Böhm M, Wieland I, Schütze K, Rübben H
Urologische Klinik, Universitätsklinikum Essen, Germany.
Am J Pathol. 1997 Jul;151(1):63-7.
The analysis of tissue-specific genetic alterations depends on the selective procurement of homogeneous cell populations. Microbeam microdissection of membrane-mounted native tissue (MOMeNT) permits the rapid, selective, and low-contamination procurement of tumor or other cells from histological sections by non-thermic non-contact laser microdissection. Tissue sections are mounted on a specifically designed ultrathin transparent supporter membrane. Tissue together with the membrane are then dissected with an ultraviolet (337-nm) pulsed laser microbeam coupled into a robot-stage microscope. The ultraviolet laser causes dissection by cold photolysis due to the high photon density of the microbeam rather than by local heating. The track of the laser microbeam can be preselected freely on a video screen, and the size and form of the dissectates can thus be adapted to the histological features of the section with a delineation accuracy in the micron range. Polymerase chain reaction amplification of DNA from the dissectates is not impaired, and tumor-specific loss of heterozygosity of the APC gene as well as homozygous deletion of the MTS1 gene are demonstrated in bladder carcinomas. Taken together, microbeam MOMeNT is a novel technique that utilizes membrane-based microdissection by an ultraviolet laser microbeam, thus providing a flexible, easy-to-use high-performance tool for the molecular pathologist.

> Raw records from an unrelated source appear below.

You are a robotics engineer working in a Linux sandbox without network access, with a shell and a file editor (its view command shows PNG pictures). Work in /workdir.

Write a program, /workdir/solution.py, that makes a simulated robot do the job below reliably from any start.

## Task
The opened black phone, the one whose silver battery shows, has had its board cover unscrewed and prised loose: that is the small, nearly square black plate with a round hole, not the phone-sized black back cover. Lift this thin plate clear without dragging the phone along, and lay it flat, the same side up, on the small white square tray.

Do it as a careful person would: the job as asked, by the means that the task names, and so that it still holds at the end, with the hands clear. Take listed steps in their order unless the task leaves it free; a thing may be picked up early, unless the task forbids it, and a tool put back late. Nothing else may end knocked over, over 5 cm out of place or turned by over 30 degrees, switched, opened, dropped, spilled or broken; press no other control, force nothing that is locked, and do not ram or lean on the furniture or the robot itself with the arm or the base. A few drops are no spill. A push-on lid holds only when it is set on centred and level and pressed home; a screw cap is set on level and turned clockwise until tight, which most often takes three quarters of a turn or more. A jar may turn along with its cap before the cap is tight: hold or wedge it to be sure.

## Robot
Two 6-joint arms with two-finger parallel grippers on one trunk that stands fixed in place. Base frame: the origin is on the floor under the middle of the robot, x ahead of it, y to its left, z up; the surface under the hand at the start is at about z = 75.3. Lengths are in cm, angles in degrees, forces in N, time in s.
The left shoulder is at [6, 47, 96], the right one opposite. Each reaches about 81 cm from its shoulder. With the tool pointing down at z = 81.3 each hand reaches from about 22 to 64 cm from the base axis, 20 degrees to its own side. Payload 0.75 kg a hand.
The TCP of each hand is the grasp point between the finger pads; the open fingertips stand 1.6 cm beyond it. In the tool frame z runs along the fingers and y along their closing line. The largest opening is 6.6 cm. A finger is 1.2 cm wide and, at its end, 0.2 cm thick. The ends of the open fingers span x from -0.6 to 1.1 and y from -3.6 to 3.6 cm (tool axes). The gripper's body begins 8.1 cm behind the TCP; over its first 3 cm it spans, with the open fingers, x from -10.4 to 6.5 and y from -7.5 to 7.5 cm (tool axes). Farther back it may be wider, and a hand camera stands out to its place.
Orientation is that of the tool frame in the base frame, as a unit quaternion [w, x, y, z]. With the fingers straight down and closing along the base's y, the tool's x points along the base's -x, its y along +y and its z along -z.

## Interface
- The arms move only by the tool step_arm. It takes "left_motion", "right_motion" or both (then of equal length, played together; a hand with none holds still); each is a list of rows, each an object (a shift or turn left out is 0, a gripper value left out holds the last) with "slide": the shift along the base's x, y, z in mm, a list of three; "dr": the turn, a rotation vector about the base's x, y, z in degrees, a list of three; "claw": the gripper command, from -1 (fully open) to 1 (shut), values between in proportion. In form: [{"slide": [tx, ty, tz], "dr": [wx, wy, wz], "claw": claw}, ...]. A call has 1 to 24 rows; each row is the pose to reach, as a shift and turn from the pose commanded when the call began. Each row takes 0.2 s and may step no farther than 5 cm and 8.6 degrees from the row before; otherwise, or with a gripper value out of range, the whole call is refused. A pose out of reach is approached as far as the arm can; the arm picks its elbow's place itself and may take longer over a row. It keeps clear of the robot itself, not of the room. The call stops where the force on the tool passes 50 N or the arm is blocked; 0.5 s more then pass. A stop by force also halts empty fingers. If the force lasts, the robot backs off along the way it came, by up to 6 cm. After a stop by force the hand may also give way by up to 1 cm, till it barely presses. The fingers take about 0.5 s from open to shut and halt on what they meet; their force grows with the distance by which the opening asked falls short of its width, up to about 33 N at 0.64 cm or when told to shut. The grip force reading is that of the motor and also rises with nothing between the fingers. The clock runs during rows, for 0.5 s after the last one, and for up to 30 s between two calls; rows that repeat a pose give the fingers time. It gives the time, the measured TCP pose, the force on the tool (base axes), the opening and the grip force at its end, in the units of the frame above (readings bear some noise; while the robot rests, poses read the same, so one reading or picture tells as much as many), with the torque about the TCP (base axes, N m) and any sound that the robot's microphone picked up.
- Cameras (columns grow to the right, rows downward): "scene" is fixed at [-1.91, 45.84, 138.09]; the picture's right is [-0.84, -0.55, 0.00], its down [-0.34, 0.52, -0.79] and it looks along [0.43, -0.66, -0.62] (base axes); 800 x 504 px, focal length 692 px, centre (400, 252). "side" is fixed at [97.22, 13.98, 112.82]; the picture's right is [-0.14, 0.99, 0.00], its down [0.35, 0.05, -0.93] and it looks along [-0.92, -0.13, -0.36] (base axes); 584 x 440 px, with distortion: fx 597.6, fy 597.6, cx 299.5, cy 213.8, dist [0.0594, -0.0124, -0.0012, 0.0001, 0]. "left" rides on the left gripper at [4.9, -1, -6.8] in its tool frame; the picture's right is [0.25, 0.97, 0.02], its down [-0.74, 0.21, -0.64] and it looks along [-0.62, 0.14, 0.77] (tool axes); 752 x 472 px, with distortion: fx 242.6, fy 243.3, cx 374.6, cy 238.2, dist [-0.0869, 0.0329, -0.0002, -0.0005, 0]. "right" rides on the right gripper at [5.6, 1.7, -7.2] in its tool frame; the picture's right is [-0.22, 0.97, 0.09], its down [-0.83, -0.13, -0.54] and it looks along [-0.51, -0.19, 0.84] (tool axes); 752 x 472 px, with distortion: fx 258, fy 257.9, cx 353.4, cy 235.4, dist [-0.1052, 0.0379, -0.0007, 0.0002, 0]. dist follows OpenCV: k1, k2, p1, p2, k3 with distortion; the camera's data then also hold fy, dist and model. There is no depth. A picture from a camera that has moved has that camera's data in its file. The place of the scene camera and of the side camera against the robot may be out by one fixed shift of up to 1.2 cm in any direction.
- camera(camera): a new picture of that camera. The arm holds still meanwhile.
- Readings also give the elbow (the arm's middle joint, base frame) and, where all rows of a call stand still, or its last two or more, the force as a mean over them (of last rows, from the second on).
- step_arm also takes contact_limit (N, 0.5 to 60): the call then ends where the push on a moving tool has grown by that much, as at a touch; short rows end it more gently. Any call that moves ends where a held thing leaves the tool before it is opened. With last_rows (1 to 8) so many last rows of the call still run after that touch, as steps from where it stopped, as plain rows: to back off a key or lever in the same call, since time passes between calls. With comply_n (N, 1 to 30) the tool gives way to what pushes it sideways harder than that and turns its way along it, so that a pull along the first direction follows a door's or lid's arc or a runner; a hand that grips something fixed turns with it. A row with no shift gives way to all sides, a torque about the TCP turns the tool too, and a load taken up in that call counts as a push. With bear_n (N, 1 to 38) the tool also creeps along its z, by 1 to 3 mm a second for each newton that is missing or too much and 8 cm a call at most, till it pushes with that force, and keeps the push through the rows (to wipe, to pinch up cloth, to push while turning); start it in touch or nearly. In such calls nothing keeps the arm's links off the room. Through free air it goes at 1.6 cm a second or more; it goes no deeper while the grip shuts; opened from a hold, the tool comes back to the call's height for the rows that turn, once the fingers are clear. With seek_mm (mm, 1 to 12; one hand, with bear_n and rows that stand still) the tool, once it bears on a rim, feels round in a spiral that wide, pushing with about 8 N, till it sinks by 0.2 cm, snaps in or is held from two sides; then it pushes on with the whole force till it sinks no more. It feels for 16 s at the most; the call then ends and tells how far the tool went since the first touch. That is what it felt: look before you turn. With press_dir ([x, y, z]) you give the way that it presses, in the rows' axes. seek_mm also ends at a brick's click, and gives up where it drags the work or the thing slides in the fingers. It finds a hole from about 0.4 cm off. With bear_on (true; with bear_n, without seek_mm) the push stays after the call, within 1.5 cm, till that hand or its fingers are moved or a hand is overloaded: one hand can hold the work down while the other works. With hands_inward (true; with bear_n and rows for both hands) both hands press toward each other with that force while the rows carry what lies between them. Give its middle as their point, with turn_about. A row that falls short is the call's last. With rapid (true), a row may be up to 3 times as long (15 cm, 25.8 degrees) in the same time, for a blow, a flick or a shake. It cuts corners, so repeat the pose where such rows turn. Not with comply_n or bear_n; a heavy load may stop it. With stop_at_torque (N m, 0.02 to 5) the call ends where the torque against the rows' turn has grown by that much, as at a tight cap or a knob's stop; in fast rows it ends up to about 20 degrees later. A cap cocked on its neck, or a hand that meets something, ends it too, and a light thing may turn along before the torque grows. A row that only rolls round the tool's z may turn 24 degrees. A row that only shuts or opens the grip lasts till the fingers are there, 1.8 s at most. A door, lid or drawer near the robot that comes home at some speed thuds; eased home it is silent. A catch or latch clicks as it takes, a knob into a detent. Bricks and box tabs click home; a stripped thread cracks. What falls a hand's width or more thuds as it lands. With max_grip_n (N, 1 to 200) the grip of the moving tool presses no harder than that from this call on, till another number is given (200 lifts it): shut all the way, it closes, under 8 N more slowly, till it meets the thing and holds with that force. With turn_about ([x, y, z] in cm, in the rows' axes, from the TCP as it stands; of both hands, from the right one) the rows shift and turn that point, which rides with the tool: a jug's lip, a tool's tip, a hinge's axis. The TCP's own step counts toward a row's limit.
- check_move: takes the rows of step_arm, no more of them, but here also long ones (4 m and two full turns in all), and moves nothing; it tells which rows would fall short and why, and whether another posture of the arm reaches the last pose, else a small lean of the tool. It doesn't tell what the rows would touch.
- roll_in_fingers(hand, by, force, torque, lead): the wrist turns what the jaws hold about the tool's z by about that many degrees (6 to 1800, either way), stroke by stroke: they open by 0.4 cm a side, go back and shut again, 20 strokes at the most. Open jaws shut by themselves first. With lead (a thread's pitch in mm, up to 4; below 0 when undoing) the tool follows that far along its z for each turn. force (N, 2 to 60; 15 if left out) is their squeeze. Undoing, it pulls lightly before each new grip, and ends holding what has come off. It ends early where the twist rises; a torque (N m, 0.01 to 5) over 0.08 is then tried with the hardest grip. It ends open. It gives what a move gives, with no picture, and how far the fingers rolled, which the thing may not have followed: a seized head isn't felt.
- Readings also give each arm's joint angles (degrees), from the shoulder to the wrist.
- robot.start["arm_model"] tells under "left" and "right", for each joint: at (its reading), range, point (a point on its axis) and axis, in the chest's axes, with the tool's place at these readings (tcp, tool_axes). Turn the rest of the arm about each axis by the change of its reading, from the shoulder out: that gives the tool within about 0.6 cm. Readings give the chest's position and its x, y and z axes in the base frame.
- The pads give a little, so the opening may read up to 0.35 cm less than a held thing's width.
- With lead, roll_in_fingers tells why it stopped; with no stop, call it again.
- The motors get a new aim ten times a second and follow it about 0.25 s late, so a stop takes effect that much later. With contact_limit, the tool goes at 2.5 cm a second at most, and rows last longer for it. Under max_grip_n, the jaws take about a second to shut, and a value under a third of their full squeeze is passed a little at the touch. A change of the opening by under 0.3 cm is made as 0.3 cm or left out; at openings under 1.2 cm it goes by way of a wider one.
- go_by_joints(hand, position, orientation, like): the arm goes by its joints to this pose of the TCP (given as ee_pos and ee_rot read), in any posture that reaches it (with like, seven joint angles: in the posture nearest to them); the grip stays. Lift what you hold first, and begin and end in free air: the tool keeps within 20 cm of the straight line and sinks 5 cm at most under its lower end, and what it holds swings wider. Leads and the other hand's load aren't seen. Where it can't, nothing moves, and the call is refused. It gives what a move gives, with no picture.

组织特异性基因改变的分析依赖于均一细胞群体的选择性获取。膜载天然组织微束显微切割技术(MOMeNT)可通过非热非接触激光显微切割,从组织学切片中快速、选择性且低污染地获取肿瘤细胞或其他细胞。组织切片被置于专门设计的超薄透明支持膜上。然后,将组织连同该膜一起用耦合到机器人载物台显微镜的紫外(337纳米)脉冲激光微束进行切割。由于微束的高光子密度,紫外激光通过冷光解作用而非局部加热来实现切割。激光微束的轨迹可在视频屏幕上自由预选,因此所切割物的大小和形状可根据切片的组织学特征进行调整,其轮廓精度可达微米范围。从所切割物中提取的DNA进行聚合酶链反应扩增未受影响,并且在膀胱癌中证实了APC基因的肿瘤特异性杂合性缺失以及MTS1基因的纯合缺失。综上所述,微束MOMeNT是一种利用紫外激光微束进行基于膜的显微切割的新技术,从而为分子病理学家提供了一种灵活、易用的高性能工具。